On 2016-01-26 00:26:18 -0600, Joshua Berkus wrote:
> Let's do quarterly development releases and supported production
> releases every 18 months.

> A 3-month release cycle would let people see their code go into the wild a lot faster; basically we'd do a CF then a development release.

There are reason for/against doing that, but why would it actually
change the problem significantly? It won't change the amount of
necessary review, debugging and bugfixing by a very significant
amount. One CF / 3 months might actually make it harder to get a patch
into a revieawable state, because the time-to-feedback is larger.

> The alternative to this is an aggressive recruitment and mentorship
> program to create more major contributors who can do deep review of
> patches. But that doesn't seem to have happened in the last 5 years,
> and even if we started it now, it would be 2 years before it paid off.

I think the amount of review and maintenance time is the largest part of
the problem here, and is mostly unaffected by the manner we actually
schedule releases. The discussions around dropping patches on the floor
are partially a question of that, and partially a question of not
acceppting to maintain things that are of low interest.

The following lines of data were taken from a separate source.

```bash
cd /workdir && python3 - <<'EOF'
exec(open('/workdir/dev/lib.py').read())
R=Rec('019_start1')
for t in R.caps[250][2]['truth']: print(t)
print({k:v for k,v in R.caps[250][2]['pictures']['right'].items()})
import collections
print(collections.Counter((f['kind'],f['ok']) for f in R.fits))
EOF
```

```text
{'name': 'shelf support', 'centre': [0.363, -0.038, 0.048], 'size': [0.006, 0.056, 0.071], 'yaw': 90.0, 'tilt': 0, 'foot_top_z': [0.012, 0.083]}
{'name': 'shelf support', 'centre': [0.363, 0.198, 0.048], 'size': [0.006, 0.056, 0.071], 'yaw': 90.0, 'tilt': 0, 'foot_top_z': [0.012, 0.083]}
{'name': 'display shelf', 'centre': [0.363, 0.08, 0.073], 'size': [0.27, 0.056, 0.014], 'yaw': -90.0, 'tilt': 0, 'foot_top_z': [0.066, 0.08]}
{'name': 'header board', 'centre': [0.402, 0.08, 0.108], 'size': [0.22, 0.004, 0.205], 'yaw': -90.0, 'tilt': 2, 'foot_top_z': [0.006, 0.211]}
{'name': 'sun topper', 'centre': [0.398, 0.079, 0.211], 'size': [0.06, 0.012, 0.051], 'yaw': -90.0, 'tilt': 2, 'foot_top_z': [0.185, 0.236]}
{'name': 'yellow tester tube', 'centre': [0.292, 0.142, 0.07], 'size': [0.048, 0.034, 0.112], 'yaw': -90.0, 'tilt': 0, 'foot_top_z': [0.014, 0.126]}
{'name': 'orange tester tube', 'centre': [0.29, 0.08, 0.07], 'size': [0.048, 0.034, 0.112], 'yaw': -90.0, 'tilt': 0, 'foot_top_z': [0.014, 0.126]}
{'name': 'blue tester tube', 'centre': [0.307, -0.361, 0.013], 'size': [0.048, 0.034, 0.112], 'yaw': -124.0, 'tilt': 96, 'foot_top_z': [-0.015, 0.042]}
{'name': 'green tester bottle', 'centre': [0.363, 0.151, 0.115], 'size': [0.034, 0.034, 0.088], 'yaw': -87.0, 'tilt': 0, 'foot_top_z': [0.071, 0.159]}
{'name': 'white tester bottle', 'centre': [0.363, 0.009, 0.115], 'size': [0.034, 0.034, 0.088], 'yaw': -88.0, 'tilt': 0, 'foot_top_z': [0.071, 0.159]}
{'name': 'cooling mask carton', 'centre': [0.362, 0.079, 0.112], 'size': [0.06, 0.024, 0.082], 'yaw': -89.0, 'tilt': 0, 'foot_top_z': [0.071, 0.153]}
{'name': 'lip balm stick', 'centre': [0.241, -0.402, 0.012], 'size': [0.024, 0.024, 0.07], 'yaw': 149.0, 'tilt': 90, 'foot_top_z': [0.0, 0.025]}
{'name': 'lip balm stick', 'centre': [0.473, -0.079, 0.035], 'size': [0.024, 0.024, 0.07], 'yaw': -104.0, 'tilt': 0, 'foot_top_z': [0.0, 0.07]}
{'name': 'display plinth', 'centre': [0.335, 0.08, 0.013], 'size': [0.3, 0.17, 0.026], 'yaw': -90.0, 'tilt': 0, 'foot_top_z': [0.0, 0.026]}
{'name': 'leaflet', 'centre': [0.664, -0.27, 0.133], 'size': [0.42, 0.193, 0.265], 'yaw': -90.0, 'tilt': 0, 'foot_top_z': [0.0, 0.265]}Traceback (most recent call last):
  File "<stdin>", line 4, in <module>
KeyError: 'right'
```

But I don't really see "aggressive recruitment and mentorship" really
fixing this, even though there are other good reasons to work more on
that side. I think more fundamentally the issue is that that doing a
"deep" review of a bigger patches takes so much time and knowledge, that
it's not realistic to do so in ones own time anymore. You can if you're
very dedicated over a long time, but realistically in most cases it
requires your employer having an interest in you doing that. Quite
obviously there's an increasing number of employers paying people to
submit things to postgres, whereas there seems no corresponding uptick
on the review side. Unless the "paying people to do review side" is
solved (which has a *long* lead time), I don't see more recruiting,
different CF schedules, or anything like that really fixing the critical
bottlenecks. Reducing the amount of work, i.e. dropping patches not
interesting or too complex, seems to be the only solution until then.

As a short aside: I think another side of the coin is that, if you're
dedicated to work on a cool open source project, these days you'll find
a paying open source job so quickly, that a lot of people that would
have worked on e.g. postgres in their evenings, now just hack something
they're paid both during the day and the evening.